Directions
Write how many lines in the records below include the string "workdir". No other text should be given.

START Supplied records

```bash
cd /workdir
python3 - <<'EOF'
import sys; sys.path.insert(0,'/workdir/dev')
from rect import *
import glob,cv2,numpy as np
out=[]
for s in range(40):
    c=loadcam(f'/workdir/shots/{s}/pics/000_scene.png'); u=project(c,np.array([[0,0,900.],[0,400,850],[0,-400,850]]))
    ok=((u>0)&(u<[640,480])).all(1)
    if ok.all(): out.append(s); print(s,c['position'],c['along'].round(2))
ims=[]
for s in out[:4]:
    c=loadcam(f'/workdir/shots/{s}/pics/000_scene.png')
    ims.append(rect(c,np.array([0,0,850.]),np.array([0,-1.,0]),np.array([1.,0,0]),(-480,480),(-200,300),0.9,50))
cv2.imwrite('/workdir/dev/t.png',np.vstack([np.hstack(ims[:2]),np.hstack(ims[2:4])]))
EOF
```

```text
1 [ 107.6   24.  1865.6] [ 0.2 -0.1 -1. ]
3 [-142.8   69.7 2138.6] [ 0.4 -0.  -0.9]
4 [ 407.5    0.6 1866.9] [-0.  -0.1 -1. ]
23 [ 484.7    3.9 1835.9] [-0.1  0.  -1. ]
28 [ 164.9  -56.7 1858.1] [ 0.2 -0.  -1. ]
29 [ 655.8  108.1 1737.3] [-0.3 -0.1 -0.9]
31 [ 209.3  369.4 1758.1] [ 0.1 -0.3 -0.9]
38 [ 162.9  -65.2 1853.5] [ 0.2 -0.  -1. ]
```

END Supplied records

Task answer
5